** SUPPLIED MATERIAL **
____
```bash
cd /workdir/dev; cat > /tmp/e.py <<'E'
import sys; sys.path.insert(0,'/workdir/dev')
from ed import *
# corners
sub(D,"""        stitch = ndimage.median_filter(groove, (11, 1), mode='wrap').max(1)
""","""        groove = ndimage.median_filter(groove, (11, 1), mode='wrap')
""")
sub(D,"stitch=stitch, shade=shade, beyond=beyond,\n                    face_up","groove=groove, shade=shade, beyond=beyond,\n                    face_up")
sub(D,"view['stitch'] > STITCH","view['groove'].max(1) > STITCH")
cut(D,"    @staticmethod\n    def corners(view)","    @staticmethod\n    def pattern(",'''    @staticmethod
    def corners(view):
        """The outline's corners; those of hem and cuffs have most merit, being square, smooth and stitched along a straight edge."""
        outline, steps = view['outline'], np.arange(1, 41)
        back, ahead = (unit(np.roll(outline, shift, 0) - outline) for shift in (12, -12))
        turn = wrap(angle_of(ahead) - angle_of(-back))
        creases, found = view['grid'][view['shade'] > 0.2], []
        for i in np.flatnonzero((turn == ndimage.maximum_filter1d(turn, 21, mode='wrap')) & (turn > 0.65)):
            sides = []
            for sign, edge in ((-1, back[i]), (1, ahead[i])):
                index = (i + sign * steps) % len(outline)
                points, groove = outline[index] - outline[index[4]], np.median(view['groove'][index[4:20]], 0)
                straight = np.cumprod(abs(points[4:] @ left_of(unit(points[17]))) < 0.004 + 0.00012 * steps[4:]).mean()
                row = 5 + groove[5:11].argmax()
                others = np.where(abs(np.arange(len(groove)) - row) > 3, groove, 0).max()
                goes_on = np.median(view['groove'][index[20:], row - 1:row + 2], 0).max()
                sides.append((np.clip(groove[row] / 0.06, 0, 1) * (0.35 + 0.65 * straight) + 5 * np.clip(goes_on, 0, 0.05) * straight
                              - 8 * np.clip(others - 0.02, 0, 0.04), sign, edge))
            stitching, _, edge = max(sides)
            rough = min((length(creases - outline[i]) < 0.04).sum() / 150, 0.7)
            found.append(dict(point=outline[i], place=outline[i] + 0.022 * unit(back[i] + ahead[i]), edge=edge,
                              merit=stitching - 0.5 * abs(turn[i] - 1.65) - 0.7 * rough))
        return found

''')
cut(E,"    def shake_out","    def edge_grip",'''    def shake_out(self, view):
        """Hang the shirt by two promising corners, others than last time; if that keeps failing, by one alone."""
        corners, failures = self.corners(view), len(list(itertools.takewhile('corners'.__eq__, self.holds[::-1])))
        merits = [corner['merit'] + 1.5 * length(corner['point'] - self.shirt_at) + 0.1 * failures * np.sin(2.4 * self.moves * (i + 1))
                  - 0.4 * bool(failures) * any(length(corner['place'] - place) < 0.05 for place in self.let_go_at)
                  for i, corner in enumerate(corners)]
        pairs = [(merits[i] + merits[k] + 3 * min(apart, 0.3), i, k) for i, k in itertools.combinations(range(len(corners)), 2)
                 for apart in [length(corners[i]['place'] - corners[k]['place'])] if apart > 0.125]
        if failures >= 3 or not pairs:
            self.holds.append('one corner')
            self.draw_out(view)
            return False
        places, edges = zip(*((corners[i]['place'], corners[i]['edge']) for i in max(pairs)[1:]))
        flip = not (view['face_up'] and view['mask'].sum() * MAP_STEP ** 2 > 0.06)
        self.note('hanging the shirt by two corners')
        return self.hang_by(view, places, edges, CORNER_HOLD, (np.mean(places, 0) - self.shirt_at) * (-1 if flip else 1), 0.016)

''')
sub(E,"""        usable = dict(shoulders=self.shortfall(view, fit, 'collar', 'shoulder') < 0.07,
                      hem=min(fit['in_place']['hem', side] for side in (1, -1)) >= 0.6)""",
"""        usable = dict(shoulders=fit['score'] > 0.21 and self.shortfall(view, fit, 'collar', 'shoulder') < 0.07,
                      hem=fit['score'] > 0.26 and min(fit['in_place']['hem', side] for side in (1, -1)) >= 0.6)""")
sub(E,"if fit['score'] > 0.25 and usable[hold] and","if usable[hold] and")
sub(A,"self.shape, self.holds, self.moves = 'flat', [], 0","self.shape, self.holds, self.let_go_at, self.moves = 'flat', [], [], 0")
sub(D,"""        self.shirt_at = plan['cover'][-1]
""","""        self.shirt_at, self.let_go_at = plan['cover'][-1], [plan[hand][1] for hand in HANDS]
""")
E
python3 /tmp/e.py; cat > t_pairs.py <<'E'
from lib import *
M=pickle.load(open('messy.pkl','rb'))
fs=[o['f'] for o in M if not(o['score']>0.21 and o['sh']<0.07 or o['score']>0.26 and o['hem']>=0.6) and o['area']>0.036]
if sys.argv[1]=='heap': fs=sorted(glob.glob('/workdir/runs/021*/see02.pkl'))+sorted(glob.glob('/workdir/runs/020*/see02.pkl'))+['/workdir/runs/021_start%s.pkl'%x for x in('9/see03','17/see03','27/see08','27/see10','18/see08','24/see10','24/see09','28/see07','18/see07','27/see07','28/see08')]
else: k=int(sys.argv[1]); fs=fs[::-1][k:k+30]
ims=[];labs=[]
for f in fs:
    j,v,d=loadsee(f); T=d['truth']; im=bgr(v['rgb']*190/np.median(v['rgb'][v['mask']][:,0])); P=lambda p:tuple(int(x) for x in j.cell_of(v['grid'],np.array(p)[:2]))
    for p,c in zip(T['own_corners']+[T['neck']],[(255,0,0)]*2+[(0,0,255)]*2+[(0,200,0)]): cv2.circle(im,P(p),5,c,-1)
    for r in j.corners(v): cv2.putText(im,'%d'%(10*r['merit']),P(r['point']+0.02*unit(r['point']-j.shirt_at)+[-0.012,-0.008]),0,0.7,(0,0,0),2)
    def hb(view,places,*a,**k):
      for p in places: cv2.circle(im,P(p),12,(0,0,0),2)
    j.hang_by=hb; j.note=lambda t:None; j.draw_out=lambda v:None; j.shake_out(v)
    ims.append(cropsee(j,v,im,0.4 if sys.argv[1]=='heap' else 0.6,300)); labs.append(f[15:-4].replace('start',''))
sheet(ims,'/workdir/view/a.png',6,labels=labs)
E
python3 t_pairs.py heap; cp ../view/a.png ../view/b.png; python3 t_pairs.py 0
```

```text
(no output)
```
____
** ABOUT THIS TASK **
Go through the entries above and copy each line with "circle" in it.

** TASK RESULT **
    for p,c in zip(T['own_corners']+[T['neck']],[(255,0,0)]*2+[(0,0,255)]*2+[(0,200,0)]): cv2.circle(im,P(p),5,c,-1)
      for p in places: cv2.circle(im,P(p),12,(0,0,0),2)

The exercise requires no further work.